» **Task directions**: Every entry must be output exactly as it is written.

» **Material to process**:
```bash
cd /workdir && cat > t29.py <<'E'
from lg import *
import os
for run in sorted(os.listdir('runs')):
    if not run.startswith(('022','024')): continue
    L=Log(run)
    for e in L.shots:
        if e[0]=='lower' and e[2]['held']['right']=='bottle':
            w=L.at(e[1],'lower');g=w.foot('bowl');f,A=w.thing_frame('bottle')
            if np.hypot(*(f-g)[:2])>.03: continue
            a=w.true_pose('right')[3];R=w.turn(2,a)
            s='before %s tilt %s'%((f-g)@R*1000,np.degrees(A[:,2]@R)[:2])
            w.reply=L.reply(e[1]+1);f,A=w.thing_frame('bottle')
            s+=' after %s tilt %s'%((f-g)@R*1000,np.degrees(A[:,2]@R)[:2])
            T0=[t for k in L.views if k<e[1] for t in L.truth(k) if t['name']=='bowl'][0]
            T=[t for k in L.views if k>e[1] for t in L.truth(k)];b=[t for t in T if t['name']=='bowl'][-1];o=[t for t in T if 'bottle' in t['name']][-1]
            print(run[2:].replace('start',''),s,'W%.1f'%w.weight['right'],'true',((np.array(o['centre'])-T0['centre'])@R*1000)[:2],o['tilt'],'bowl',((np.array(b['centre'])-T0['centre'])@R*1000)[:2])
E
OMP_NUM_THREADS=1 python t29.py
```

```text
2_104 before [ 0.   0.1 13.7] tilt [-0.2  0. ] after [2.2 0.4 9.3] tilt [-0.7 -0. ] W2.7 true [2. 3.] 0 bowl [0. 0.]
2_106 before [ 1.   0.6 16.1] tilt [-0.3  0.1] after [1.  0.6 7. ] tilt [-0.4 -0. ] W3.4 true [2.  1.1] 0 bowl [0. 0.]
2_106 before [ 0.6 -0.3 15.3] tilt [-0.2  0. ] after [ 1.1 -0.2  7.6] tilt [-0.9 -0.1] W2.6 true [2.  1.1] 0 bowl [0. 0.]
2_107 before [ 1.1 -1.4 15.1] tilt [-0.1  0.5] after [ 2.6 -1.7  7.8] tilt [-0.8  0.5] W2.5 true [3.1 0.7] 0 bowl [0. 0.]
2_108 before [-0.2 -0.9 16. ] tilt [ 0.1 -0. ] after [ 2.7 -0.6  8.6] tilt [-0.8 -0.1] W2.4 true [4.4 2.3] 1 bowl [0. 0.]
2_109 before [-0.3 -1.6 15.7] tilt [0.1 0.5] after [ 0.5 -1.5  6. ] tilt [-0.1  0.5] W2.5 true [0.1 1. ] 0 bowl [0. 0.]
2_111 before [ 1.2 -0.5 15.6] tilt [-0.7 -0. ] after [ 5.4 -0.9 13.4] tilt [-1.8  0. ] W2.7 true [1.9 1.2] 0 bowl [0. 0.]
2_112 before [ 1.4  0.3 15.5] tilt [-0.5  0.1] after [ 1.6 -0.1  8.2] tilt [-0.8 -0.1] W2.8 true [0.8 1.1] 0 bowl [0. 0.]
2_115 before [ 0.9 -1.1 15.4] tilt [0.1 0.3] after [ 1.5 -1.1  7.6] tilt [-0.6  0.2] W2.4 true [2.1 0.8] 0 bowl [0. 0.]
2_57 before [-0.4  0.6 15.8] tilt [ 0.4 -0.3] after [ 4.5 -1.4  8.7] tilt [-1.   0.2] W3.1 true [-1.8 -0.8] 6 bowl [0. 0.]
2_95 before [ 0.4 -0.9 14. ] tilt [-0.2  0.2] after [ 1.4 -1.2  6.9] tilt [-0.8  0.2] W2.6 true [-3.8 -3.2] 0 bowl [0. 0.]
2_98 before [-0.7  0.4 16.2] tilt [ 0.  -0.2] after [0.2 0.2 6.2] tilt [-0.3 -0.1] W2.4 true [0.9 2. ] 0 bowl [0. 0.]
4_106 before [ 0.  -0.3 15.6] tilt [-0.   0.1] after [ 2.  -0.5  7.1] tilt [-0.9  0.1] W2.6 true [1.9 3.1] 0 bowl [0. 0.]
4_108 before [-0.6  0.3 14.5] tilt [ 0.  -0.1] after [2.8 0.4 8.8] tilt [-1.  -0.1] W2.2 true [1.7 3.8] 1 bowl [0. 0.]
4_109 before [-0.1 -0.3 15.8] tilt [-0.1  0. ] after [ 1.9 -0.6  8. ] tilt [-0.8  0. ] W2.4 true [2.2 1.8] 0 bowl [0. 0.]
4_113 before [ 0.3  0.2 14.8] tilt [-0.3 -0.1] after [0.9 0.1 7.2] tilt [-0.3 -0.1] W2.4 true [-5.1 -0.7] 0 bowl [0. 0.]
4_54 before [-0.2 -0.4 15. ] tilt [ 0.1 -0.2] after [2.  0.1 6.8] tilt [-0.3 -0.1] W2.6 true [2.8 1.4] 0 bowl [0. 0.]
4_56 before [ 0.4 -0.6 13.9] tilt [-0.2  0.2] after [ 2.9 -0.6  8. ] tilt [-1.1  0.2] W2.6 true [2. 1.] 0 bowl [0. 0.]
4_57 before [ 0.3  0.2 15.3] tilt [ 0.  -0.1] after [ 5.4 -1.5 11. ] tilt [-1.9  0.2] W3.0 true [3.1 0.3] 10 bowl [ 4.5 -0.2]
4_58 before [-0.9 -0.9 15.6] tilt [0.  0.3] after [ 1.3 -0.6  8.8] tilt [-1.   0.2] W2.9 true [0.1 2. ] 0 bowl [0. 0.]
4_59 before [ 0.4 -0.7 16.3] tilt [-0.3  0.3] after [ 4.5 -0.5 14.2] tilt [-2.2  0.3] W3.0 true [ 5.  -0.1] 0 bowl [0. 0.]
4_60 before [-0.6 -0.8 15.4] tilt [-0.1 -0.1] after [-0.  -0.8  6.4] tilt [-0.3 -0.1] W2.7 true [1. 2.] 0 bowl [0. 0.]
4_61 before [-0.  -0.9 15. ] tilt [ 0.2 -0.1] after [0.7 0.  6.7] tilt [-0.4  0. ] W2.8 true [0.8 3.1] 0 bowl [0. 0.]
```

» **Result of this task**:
```bash
cd /workdir && cat > t29.py <<'E'
from lg import *
import os
for run in sorted(os.listdir('runs')):
    if not run.startswith(('022','024')): continue
    L=Log(run)
    for e in L.shots:
        if e[0]=='lower' and e[2]['held']['right']=='bottle':
            w=L.at(e[1],'lower');g=w.foot('bowl');f,A=w.thing_frame('bottle')
            if np.hypot(*(f-g)[:2])>.03: continue
            a=w.true_pose('right')[3];R=w.turn(2,a)
            s='before %s tilt %s'%((f-g)@R*1000,np.degrees(A[:,2]@R)[:2])
            w.reply=L.reply(e[1]+1);f,A=w.thing_frame('bottle')
            s+=' after %s tilt %s'%((f-g)@R*1000,np.degrees(A[:,2]@R)[:2])
            T0=[t for k in L.views if k<e[1] for t in L.truth(k) if t['name']=='bowl'][0]
            T=[t for k in L.views if k>e[1] for t in L.truth(k)];b=[t for t in T if t['name']=='bowl'][-1];o=[t for t in T if 'bottle' in t['name']][-1]
            print(run[2:].replace('start',''),s,'W%.1f'%w.weight['right'],'true',((np.array(o['centre'])-T0['centre'])@R*1000)[:2],o['tilt'],'bowl',((np.array(b['centre'])-T0['centre'])@R*1000)[:2])
E
OMP_NUM_THREADS=1 python t29.py
```

```text
2_104 before [ 0.   0.1 13.7] tilt [-0.2  0. ] after [2.2 0.4 9.3] tilt [-0.7 -0. ] W2.7 true [2. 3.] 0 bowl [0. 0.]
2_106 before [ 1.   0.6 16.1] tilt [-0.3  0.1] after [1.  0.6 7. ] tilt [-0.4 -0. ] W3.4 true [2.  1.1] 0 bowl [0. 0.]
2_106 before [ 0.6 -0.3 15.3] tilt [-0.2  0. ] after [ 1.1 -0.2  7.6] tilt [-0.9 -0.1] W2.6 true [2.  1.1] 0 bowl [0. 0.]
2_107 before [ 1.1 -1.4 15.1] tilt [-0.1  0.5] after [ 2.6 -1.7  7.8] tilt [-0.8  0.5] W2.5 true [3.1 0.7] 0 bowl [0. 0.]
2_108 before [-0.2 -0.9 16. ] tilt [ 0.1 -0. ] after [ 2.7 -0.6  8.6] tilt [-0.8 -0.1] W2.4 true [4.4 2.3] 1 bowl [0. 0.]
2_109 before [-0.3 -1.6 15.7] tilt [0.1 0.5] after [ 0.5 -1.5  6. ] tilt [-0.1  0.5] W2.5 true [0.1 1. ] 0 bowl [0. 0.]
2_111 before [ 1.2 -0.5 15.6] tilt [-0.7 -0. ] after [ 5.4 -0.9 13.4] tilt [-1.8  0. ] W2.7 true [1.9 1.2] 0 bowl [0. 0.]
2_112 before [ 1.4  0.3 15.5] tilt [-0.5  0.1] after [ 1.6 -0.1  8.2] tilt [-0.8 -0.1] W2.8 true [0.8 1.1] 0 bowl [0. 0.]
2_115 before [ 0.9 -1.1 15.4] tilt [0.1 0.3] after [ 1.5 -1.1  7.6] tilt [-0.6  0.2] W2.4 true [2.1 0.8] 0 bowl [0. 0.]
2_57 before [-0.4  0.6 15.8] tilt [ 0.4 -0.3] after [ 4.5 -1.4  8.7] tilt [-1.   0.2] W3.1 true [-1.8 -0.8] 6 bowl [0. 0.]
2_95 before [ 0.4 -0.9 14. ] tilt [-0.2  0.2] after [ 1.4 -1.2  6.9] tilt [-0.8  0.2] W2.6 true [-3.8 -3.2] 0 bowl [0. 0.]
2_98 before [-0.7  0.4 16.2] tilt [ 0.  -0.2] after [0.2 0.2 6.2] tilt [-0.3 -0.1] W2.4 true [0.9 2. ] 0 bowl [0. 0.]
4_106 before [ 0.  -0.3 15.6] tilt [-0.   0.1] after [ 2.  -0.5  7.1] tilt [-0.9  0.1] W2.6 true [1.9 3.1] 0 bowl [0. 0.]
4_108 before [-0.6  0.3 14.5] tilt [ 0.  -0.1] after [2.8 0.4 8.8] tilt [-1.  -0.1] W2.2 true [1.7 3.8] 1 bowl [0. 0.]
4_109 before [-0.1 -0.3 15.8] tilt [-0.1  0. ] after [ 1.9 -0.6  8. ] tilt [-0.8  0. ] W2.4 true [2.2 1.8] 0 bowl [0. 0.]
4_113 before [ 0.3  0.2 14.8] tilt [-0.3 -0.1] after [0.9 0.1 7.2] tilt [-0.3 -0.1] W2.4 true [-5.1 -0.7] 0 bowl [0. 0.]
4_54 before [-0.2 -0.4 15. ] tilt [ 0.1 -0.2] after [2.  0.1 6.8] tilt [-0.3 -0.1] W2.6 true [2.8 1.4] 0 bowl [0. 0.]
4_56 before [ 0.4 -0.6 13.9] tilt [-0.2  0.2] after [ 2.9 -0.6  8. ] tilt [-1.1  0.2] W2.6 true [2. 1.] 0 bowl [0. 0.]
4_57 before [ 0.3  0.2 15.3] tilt [ 0.  -0.1] after [ 5.4 -1.5 11. ] tilt [-1.9  0.2] W3.0 true [3.1 0.3] 10 bowl [ 4.5 -0.2]
4_58 before [-0.9 -0.9 15.6] tilt [0.  0.3] after [ 1.3 -0.6  8.8] tilt [-1.   0.2] W2.9 true [0.1 2. ] 0 bowl [0. 0.]
4_59 before [ 0.4 -0.7 16.3] tilt [-0.3  0.3] after [ 4.5 -0.5 14.2] tilt [-2.2  0.3] W3.0 true [ 5.  -0.1] 0 bowl [0. 0.]
4_60 before [-0.6 -0.8 15.4] tilt [-0.1 -0.1] after [-0.  -0.8  6.4] tilt [-0.3 -0.1] W2.7 true [1. 2.] 0 bowl [0. 0.]
4_61 before [-0.  -0.9 15. ] tilt [ 0.2 -0.1] after [0.7 0.  6.7] tilt [-0.4  0. ] W2.8 true [0.8 3.1] 0 bowl [0. 0.]
```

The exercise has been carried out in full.